И я, должно быть пресмешным образом, зажмурился, потому что Бессонов расхохотался.
— Не смейтесь; я серьезно огорчен, — сказал я. Он вдруг оборвал свой смех.
— Огорчены, так не буду. Но, право, с вами смех и горе. Не я ли вам говорил: бросьте этот сюжет!
— Я и бросил.
— А сколько работы, траты нервной силы, сколько напрасного огорчения теперь! Я знал, что это так выйдет. И не потому, чтобы я предвидел, что вы не найдете модели, а потому, что сюжет-то неподходящий. Надо это в своей крови иметь. Надо быть потомком тех людей, что пережили и Марата, и Шарлотту Корде, и все это время. А вы что? Мягчайший русский интеллигент, вялый, слабый! Надо быть самому способным на такой поступок. А вы? Можете ли вы, когда нужно, бросить кисть и, выражаясь высоким слогом, взять кинжал? Ведь это для вас нечто вроде путешествия на Юпитер…
— Яне раз с вами спорил об этом, Сергей Васильевич, и, кажется, ни мне вас, ни вам меня не убедить. Художник на то и художник, чтобы уметь поставить в себя вместо своего я — чужое. Разве Рафаэлю нужно было быть богородицей, чтобы написать Мадонну? Ведь это абсурд, Сергей Васильевич. Впрочем, я себе противоречу: я не хочу с вами спорить, а сам начинаю.
Он хотел что-то сказать мне, но махнул рукой.
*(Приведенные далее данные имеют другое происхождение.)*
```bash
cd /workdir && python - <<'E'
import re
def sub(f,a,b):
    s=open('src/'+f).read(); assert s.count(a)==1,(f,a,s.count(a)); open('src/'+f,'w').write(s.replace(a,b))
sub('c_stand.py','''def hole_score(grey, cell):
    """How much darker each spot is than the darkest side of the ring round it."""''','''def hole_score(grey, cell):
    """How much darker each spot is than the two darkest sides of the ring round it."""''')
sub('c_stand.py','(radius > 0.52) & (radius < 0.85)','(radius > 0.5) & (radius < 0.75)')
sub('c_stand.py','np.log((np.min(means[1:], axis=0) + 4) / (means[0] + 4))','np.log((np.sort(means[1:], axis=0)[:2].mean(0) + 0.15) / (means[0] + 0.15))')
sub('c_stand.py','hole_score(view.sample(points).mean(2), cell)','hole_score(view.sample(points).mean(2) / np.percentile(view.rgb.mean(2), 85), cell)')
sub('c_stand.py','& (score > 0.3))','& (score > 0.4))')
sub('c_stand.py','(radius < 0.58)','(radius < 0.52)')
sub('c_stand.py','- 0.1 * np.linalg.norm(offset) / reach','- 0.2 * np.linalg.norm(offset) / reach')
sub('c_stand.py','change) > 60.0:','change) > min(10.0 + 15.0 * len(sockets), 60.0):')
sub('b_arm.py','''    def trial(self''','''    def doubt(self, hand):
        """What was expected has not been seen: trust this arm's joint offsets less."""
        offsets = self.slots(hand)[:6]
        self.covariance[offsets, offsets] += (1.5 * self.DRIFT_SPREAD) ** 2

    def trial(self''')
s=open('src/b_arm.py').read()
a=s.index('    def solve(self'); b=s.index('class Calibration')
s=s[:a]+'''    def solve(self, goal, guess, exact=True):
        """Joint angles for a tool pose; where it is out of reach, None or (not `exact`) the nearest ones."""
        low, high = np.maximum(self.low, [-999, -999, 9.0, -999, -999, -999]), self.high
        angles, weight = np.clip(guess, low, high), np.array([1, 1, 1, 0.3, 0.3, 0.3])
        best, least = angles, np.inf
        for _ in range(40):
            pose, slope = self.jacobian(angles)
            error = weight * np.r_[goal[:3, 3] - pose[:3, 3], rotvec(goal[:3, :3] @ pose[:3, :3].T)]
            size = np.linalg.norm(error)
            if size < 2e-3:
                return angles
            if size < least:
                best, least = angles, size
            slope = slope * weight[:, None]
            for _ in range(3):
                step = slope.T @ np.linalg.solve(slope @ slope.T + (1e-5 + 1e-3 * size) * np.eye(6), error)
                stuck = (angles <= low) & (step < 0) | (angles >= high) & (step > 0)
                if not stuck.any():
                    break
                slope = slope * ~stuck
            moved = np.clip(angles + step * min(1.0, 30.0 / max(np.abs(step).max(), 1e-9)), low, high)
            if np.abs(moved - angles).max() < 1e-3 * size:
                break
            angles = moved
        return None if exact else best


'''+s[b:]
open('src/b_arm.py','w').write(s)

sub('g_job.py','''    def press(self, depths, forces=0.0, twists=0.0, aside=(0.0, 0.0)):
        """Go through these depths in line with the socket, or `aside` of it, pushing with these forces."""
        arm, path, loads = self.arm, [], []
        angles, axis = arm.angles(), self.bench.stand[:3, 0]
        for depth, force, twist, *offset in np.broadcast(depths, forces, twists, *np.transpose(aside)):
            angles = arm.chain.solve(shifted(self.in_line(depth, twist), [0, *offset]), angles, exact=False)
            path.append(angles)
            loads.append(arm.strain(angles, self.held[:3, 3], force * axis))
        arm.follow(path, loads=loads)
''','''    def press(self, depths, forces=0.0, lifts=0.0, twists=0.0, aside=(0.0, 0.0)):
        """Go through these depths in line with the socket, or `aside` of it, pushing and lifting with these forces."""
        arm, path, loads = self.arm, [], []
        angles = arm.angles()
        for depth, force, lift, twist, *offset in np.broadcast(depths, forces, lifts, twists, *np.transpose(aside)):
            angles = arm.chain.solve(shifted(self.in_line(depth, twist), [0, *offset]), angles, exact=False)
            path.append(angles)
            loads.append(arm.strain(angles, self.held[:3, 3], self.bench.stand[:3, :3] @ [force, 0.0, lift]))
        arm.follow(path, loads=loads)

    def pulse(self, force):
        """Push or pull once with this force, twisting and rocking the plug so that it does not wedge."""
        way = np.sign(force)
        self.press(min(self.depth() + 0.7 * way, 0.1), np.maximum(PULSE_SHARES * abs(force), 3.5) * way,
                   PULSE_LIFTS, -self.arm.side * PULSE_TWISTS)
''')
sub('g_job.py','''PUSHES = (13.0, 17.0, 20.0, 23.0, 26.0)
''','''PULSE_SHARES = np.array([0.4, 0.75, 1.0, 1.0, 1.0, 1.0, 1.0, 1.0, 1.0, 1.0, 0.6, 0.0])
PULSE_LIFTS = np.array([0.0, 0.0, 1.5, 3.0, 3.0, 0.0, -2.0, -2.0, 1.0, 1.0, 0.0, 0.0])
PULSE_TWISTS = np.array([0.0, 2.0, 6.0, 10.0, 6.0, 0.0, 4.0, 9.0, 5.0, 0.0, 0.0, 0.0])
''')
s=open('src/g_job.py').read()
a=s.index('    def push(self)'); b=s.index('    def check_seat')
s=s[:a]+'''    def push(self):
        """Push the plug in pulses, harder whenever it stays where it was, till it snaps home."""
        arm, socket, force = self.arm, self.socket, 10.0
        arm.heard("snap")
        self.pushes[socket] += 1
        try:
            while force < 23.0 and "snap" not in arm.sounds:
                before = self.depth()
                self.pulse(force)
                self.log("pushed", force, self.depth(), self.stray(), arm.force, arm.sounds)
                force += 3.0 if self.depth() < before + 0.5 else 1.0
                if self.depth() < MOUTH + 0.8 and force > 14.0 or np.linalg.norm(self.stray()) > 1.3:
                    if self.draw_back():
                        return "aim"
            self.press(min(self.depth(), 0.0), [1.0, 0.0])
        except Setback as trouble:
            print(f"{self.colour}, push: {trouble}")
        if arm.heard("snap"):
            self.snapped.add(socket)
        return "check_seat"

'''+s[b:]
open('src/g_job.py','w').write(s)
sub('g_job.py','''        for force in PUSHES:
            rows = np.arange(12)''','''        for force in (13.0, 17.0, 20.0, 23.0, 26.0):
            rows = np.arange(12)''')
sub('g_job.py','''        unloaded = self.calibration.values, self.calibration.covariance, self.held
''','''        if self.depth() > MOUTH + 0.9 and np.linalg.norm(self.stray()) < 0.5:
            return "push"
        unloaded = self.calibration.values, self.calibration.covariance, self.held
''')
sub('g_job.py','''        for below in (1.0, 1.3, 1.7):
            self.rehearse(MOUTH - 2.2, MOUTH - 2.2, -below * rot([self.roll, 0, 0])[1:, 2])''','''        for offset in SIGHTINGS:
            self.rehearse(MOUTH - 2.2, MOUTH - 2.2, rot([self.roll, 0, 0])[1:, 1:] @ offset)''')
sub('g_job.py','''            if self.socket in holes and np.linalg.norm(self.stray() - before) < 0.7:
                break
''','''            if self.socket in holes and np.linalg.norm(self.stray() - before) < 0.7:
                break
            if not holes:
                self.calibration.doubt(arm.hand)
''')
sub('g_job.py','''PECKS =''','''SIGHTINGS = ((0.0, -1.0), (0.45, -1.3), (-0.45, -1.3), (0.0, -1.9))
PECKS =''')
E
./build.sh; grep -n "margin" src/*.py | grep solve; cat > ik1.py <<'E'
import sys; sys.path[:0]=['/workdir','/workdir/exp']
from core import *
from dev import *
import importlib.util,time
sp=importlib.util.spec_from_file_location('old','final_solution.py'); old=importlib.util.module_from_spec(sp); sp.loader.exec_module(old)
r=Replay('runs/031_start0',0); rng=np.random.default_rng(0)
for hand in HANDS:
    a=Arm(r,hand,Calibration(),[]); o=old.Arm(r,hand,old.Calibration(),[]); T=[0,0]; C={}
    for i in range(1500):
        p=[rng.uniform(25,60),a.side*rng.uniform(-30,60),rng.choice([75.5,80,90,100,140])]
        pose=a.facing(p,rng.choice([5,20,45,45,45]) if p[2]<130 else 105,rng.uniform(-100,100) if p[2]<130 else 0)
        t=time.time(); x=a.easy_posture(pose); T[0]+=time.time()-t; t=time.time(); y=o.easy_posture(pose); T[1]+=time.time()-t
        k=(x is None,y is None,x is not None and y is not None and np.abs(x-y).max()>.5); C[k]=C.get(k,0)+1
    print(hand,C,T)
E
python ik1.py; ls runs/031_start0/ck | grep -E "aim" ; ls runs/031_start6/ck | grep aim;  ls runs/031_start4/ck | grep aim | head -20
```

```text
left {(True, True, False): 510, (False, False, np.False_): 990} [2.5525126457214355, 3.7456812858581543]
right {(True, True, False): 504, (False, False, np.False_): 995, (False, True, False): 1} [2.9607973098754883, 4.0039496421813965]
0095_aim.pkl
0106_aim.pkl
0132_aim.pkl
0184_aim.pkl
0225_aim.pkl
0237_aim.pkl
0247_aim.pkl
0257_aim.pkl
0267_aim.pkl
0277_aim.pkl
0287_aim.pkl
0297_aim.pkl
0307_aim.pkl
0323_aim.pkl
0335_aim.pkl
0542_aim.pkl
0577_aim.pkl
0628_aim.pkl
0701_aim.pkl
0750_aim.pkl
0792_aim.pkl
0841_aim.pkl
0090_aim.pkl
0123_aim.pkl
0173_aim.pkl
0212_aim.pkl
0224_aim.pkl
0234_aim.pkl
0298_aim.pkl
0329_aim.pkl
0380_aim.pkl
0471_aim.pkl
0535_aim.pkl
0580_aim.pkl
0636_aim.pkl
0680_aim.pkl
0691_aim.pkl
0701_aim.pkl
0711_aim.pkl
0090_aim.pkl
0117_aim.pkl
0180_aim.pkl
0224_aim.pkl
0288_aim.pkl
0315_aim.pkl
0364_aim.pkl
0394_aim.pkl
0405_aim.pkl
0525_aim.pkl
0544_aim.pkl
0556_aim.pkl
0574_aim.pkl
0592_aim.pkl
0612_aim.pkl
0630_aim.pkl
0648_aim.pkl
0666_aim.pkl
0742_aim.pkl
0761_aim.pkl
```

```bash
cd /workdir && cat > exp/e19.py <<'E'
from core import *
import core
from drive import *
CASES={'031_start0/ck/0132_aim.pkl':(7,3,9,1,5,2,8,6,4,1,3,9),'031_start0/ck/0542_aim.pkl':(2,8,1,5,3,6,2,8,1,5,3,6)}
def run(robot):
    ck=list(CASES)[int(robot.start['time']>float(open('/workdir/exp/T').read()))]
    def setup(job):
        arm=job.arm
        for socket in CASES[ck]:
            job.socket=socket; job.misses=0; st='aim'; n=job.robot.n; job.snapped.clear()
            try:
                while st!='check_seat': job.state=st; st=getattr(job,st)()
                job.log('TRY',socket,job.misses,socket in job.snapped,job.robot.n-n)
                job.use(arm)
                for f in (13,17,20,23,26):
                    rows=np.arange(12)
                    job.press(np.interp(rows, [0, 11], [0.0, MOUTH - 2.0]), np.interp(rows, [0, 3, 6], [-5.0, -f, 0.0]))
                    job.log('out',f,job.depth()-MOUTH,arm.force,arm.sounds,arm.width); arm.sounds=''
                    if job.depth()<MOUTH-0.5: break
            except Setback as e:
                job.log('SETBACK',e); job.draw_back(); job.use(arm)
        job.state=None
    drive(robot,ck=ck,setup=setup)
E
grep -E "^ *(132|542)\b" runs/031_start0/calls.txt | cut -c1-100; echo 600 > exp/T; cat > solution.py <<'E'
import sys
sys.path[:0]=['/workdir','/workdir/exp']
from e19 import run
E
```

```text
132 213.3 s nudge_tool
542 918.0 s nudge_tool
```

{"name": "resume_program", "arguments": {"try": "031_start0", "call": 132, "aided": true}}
— Ну, бог с вами! — сказал он, встал и начал ходить по комнате из угла в угол, мягко ступая войлочными туфлями. — Не будем спорить. Не будем растравлять мы язвы сердца тайной, как сказал кто-то и где-то.
— А и то может быть. Стихи я обыкновенно перевираю… Для утешения не приказать ли самоварчик? Пора ведь.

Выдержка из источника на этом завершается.